History

Imperial Japanese Navy
- Name: Cha-203
- Builder: Murakami Shipyard, Ishinomaki
- Yard number: 2053
- Laid down: 26 November 1943
- Launched: 15 June 1944
- Completed: 14 October 1944
- Commissioned: 14 October 1944
- Decommissioned: 20 November 1945
- Fate: mobilized by the Allied occupation forces, 1 December 1945

Allied Occupation Force
- Acquired: 1 December 1945
- Decommissioned: 1 August 1947
- Fate: transferred to Ministry of Transportation, 28 August 1947

Ministry of Transportation
- Acquired: 28 August 1947
- Fate: transferred to Japan Maritime Safety Agency, 1 May 1948

Japan Maritime Safety Agency
- Acquired: 28 August 1947
- Renamed: Patrol Vessel Hiyodori (PB-22), 20 August 1948 Patrol Vessel Hiyodori (PS-22), 21 July 1950 Minesweeper Hiyodori (MS-84), 1 December 1951
- Fate: transferred to the Coastal Safety Force, 1 August 1952

Japan Coastal Safety Force
- Acquired: 1 August 1952
- Fate: transferred to Japan Maritime Self-Defense Force, 1 July 1954

Japan Maritime Self-Defense Force
- Acquired: 1 July 1954
- Decommissioned: 31 March 1965
- Renamed: Minesweeper Inshore Hiyodori (MSI-700), 1 September 1957
- Fate: unknown

General characteristics
- Class & type: No.1-class submarine chaser
- Displacement: 130 long tons (132 t) standard
- Length: 29.20 m (95 ft 10 in) overall
- Beam: 5.65 m (18 ft 6 in)
- Draught: 1.97 m (6 ft 6 in)
- Propulsion: 1 × intermediate diesel; shingle shaft, 400 bhp (300 kW);
- Speed: 11.0 knots (20.4 km/h; 12.7 mph)
- Range: 1,000 nmi (1,900 km; 1,200 mi) at 10.0 kn (18.5 km/h; 11.5 mph)
- Complement: 32
- Armament: 1 × 13.2 mm machine gun; 22 × depth charges; 1 × dunking hydrophone; 1 × simple sonar;

= Japanese submarine chaser Cha-203 =

Cha-203 or No. 203 (Japanese: 第二百十四號驅潜特務艇) was a No.1-class auxiliary submarine chaser of the Imperial Japanese Navy that served during World War II and with Japan during the post-war period.

==History==
Her construction was authorized under the Maru Sen Programme (Ship # 2001–2100). She was laid down on 26 November 1943 as ship 2053 at the Murakami Shipyard (村上造船所) in Ishinomaki and launched on 15 June 1944.

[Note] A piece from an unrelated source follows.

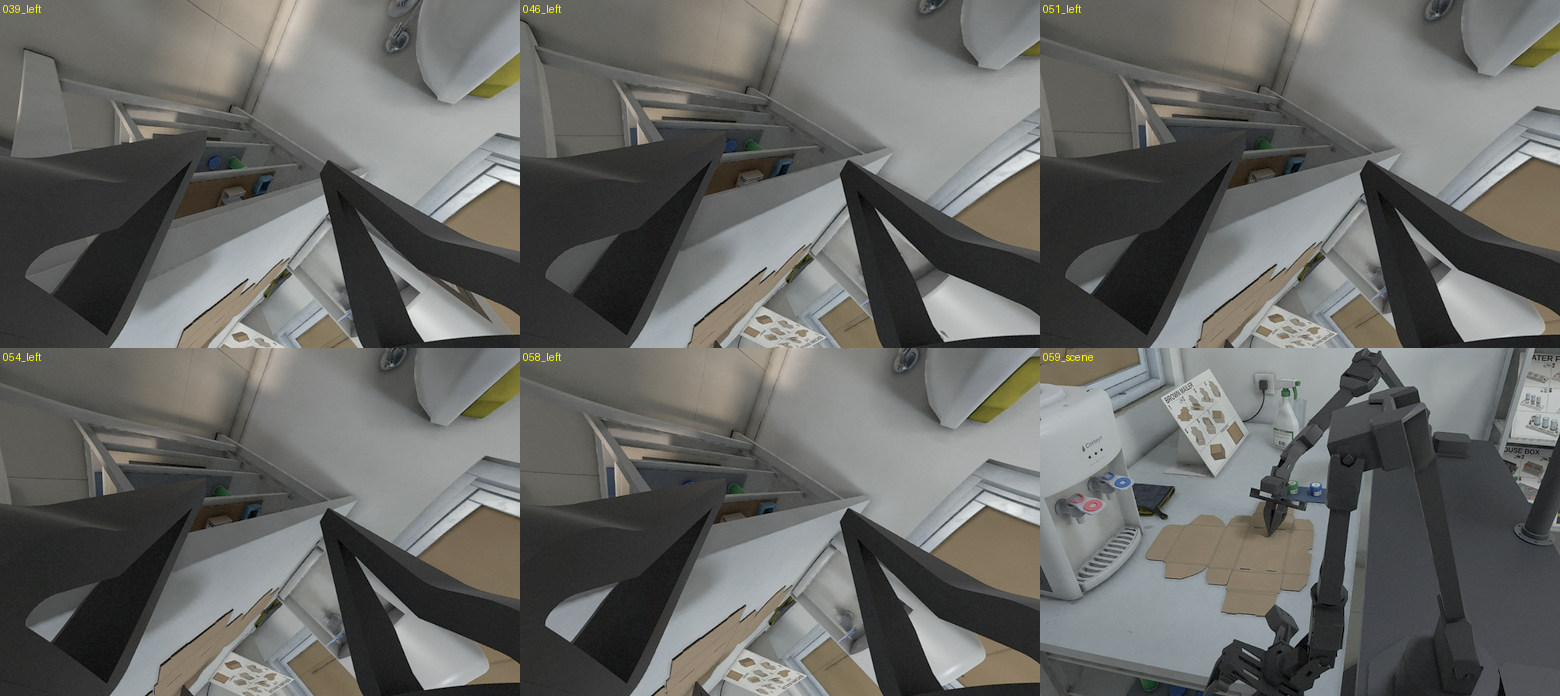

She was completed and commissioned on 14 October 1944, fitted with armaments at the Yokosuka Naval Arsenal, and assigned to the Ōminato Guard District under lieutenant Keio Ebisawa (海老澤　経男). On 1 November 1944, she was assigned to the Tsugaru Defense Force and tasked with defending the Tsugaru Strait. She spent most of the war conducting anti-submarine and minesweeping patrols between the ports of Hachinohe, Hakodate, and Muroran. Cha-203 survived the war and was decommissioned on 20 November 1945.

On 1 December 1945, she was enrolled as a minesweeper by the occupation forces, one of 269 Japanese ships that served as a minesweeper under the Allied forces after the war. She conducted minesweeping operations based out of Ominato and later Shimonoseki. On 1 August 1947, she was demobilized and on 28 August 1947, she was released to the Ministry of Transportation.

On 1 May 1948, she was assigned to the Japan Maritime Safety Agency, a sub-agency of the Ministry of Transportation, and designated on 20 August 1948 as patrol vessel Hiyodori (ひよどり) (PB-22). On 21 July 1950, she was re-designated as patrol vessel Hiyodori (PS-22) and on 1 December 1951 she was redesignated as minesweeper Hiyodori (MS-84). On 1 August 1952, she was assigned to the Coastal Safety Force. On 1 July 1954, she was transferred to the newly created Japan Maritime Self-Defense Force and re-designated on 1 September 1957 as minesweeper inshore Hiyodori (MSI-700). She was delisted on 31 March 1965.